Theorem 2: Up to geometric equivalence, the above list is complete in the smooth nondegenerate (1,1) case.

Remark: The above theorem is an analogue of the Vey-Colin de Verdière’s “lemme isochore” (circa 1979 ?)

Question: What about volume-preserving (isochore) systems ? Can we extend the above results to volume-preserving systems ? In the analytic case, the answer is obviously yes. It’s also probably yes in the smooth case.

Proof of theorem 2:

* The elliptic case is easy: first by taking a root of the first integral, one shows that can choose the first integral which has a Morse singularity of elliptic type. Then take a coordinate system in which this first integral is written as x^2 + y^2.

* The hyperbolic case is more complicated and consists of several steps.

Step 1. Use formal geometric linearization + Borel lemma -> existence of a smooth coordinate system in which

X = (lx \partial_y - ky \partial_x).G + \alpha


F = f(x^ky^l) + \beta

where \alpha, \beta are flat functions, and G is a first integral up to a flat function, G(0) \neq 0. Note that Y = X/G also admits F of first integral, and moreover

Y = (lx \partial_y - ky \partial_x) up to a flat term.

Step 2. Smooth linearization results for vector fields (e.g.

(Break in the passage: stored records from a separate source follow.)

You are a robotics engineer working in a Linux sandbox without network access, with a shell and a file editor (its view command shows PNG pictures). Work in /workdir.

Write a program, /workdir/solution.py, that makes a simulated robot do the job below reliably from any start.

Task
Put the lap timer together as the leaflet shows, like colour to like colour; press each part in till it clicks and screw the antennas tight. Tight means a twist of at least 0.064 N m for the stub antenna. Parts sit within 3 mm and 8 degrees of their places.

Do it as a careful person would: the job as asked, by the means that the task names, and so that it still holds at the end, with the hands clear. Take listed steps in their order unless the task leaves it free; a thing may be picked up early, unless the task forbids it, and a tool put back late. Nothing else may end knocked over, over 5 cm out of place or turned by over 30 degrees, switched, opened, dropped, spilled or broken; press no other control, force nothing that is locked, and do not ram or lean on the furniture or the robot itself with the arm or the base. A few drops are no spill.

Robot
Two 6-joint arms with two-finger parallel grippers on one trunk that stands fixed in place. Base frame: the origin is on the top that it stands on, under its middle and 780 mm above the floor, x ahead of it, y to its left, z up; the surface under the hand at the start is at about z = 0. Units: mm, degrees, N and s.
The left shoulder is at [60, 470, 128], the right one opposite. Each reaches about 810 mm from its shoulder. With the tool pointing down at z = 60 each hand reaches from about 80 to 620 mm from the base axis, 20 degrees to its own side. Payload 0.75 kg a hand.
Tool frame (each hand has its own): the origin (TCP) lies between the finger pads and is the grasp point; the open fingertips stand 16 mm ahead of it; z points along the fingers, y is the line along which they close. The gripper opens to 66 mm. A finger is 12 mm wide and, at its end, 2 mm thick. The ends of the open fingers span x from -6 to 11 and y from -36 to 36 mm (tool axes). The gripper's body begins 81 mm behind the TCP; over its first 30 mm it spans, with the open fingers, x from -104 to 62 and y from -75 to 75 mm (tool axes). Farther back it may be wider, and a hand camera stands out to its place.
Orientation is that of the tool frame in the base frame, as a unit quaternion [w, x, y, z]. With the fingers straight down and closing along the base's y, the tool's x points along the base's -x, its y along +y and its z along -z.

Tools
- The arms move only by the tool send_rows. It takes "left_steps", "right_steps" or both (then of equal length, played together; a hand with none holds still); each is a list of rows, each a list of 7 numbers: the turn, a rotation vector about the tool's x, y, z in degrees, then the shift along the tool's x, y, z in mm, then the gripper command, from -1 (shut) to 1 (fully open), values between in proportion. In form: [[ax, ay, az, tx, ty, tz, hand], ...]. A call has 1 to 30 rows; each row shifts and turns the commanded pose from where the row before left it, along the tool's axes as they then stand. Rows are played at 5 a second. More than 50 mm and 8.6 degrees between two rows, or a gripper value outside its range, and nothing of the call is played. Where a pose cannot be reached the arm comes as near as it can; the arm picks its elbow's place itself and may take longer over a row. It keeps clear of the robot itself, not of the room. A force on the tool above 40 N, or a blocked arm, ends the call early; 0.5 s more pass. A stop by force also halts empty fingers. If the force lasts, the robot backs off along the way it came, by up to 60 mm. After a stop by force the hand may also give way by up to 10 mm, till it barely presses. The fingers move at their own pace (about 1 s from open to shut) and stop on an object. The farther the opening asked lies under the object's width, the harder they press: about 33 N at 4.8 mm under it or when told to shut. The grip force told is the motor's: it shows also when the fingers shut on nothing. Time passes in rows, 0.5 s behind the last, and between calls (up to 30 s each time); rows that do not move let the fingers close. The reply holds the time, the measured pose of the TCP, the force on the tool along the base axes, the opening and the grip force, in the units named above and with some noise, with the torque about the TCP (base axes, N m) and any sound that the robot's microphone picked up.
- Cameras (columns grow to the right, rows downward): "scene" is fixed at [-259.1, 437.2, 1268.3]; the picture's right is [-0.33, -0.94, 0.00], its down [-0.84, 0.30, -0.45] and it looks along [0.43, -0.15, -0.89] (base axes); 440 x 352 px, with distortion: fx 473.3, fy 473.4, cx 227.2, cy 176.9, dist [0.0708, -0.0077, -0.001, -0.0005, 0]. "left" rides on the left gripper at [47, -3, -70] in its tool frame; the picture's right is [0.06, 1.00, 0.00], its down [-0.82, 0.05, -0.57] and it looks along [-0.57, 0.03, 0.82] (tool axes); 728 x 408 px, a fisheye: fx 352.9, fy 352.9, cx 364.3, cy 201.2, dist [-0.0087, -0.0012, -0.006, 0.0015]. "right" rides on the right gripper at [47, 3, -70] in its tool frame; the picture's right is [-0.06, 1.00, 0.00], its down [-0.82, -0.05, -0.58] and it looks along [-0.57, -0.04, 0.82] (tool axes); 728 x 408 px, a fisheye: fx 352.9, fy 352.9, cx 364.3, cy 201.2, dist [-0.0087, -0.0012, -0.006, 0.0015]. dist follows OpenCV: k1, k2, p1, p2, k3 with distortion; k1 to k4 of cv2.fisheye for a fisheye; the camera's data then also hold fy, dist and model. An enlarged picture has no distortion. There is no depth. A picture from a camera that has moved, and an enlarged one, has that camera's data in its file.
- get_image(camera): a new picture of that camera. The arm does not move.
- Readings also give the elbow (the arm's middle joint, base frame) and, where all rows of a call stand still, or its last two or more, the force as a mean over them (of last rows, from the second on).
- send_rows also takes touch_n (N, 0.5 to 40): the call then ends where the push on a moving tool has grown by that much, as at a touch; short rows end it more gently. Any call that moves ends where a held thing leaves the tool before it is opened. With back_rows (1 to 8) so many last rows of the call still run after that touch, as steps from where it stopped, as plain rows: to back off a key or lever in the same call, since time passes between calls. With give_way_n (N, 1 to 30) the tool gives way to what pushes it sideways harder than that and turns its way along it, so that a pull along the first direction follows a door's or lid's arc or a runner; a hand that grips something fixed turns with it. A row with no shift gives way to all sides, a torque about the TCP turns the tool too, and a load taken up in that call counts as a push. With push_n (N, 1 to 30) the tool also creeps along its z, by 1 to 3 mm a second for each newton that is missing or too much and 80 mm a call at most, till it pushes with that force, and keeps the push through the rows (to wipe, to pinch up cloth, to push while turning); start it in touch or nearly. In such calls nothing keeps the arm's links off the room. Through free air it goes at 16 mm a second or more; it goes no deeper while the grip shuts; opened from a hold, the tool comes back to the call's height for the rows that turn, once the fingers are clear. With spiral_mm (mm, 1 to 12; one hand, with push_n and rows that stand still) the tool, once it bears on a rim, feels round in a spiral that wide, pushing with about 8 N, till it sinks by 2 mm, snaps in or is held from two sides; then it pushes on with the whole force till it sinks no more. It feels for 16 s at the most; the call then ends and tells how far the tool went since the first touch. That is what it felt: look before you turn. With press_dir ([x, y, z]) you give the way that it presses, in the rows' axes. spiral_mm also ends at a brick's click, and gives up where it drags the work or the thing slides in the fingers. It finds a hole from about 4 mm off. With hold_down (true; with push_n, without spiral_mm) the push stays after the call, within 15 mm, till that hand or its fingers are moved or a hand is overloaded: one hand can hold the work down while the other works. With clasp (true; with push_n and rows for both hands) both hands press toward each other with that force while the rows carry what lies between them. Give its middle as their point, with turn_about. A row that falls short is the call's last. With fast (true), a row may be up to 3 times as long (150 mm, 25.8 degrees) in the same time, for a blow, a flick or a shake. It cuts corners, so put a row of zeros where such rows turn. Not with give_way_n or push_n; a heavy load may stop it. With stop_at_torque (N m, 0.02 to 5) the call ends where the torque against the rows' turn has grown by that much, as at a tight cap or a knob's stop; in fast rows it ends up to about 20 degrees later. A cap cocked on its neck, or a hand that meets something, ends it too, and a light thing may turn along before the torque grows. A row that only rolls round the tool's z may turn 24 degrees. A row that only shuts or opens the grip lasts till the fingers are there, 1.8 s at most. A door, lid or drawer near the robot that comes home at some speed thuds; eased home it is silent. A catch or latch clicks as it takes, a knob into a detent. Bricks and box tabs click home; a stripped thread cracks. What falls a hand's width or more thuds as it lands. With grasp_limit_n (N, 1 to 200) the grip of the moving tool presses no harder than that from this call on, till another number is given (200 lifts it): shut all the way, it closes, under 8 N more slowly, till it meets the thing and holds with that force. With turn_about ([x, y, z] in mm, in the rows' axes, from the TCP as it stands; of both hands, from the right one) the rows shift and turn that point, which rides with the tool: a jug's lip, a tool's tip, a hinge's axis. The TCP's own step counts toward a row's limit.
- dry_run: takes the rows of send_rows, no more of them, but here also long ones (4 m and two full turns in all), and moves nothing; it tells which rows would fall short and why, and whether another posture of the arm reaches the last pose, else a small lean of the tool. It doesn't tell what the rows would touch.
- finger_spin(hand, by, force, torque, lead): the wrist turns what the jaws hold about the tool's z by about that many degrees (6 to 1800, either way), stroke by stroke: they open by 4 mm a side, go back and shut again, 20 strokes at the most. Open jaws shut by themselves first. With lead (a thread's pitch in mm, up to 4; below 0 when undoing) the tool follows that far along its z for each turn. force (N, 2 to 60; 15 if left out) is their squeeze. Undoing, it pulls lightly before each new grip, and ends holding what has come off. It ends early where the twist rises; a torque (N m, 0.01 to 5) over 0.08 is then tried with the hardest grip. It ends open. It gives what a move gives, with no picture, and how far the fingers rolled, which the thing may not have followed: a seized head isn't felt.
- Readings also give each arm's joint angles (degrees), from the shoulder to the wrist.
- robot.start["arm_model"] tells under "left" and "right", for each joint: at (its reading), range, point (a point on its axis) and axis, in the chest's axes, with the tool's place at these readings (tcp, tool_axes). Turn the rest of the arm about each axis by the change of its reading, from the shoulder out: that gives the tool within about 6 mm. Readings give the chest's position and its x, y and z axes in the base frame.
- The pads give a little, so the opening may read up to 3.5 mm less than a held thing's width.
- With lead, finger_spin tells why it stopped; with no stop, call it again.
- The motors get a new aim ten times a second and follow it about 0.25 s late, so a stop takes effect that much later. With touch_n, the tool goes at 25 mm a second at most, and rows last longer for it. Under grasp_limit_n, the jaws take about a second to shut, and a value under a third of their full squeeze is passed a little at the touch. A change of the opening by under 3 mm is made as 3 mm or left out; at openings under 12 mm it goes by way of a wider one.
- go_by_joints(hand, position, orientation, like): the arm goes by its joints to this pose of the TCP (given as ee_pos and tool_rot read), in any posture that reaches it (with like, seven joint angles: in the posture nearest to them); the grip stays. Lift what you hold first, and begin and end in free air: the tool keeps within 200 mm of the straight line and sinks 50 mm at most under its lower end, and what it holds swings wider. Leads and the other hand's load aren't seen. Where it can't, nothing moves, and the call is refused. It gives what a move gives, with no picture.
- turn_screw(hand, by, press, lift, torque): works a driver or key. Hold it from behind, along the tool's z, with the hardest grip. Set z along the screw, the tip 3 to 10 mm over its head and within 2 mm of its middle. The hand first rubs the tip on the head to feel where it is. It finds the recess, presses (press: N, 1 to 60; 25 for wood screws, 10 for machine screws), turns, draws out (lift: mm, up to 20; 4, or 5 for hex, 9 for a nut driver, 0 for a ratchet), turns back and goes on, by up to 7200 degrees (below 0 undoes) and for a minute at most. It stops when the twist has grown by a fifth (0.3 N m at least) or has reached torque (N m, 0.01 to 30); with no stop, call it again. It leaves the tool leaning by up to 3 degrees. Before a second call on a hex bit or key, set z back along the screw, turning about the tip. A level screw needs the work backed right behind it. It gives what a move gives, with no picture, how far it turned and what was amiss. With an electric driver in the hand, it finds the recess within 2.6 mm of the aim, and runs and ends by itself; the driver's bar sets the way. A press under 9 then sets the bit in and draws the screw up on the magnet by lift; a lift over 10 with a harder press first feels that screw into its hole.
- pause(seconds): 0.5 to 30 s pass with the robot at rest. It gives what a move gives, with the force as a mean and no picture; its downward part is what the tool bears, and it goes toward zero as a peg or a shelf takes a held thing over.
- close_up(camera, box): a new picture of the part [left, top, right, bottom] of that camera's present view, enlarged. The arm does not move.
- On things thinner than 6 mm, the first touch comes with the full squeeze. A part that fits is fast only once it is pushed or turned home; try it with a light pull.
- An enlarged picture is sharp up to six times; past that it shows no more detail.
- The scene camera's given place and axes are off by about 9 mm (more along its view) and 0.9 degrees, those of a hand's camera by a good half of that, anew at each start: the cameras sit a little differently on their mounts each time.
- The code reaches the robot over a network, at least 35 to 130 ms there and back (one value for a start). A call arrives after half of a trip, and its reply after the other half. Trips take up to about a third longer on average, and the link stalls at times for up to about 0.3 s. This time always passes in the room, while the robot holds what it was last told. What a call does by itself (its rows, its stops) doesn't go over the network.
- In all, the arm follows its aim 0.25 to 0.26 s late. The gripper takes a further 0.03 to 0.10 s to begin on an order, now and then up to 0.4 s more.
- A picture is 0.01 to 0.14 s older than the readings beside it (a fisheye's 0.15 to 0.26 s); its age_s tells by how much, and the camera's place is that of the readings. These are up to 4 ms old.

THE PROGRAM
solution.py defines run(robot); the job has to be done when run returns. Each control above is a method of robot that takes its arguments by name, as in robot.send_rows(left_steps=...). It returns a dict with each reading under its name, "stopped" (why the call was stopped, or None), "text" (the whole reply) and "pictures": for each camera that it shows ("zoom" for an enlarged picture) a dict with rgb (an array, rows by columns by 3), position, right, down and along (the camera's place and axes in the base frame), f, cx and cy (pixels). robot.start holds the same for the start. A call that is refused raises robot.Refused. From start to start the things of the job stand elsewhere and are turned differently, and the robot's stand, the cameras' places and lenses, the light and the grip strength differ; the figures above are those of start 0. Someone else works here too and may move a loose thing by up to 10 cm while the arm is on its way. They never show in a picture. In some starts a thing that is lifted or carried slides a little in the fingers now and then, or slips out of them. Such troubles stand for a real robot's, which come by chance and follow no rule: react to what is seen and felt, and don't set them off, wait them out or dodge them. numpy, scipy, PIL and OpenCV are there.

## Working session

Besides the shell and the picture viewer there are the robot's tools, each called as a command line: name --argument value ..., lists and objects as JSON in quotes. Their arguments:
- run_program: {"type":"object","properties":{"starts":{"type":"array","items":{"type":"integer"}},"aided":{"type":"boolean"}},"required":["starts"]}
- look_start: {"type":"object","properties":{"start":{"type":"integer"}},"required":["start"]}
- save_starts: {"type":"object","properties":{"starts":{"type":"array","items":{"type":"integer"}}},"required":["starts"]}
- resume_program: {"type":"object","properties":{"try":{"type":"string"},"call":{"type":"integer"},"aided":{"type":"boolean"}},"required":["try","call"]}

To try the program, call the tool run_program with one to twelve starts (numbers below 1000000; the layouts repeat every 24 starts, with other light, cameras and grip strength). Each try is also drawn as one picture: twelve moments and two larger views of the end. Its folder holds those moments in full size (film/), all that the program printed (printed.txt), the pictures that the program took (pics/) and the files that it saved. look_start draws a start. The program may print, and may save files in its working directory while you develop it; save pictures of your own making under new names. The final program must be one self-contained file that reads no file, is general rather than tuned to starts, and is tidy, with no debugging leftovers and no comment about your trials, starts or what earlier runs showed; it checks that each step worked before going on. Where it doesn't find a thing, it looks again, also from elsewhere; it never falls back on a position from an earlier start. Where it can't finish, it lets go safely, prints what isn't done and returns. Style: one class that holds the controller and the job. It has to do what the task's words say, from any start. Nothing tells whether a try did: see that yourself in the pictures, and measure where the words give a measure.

Sternberg’s theorem ?) implies that Y cvan be smoothly linearized (by a flat diffeomorphism)

Step 3. Once Y is linear, then we can change the first integral to F_1 = x^ky^l. The vector field $X$ has the form

X = gY

where g is a smooth function which does not vanish at 0, but which is not necessarily a first integral. However, g is a first integral up to a flat term, i.e. X(g) is flat.

Step 4. Change the coordinate system in such a way that the orbits of X remain unchanged, and g becomes a true first integral: the same “diagonal trick” as used in other papers (Colin de Verdière, Dufour-Molino-Toulet, Eliasson, …):  fix a diagonal which intersects the orbits, and then reparametrize the flow through the diagonal, and we are done.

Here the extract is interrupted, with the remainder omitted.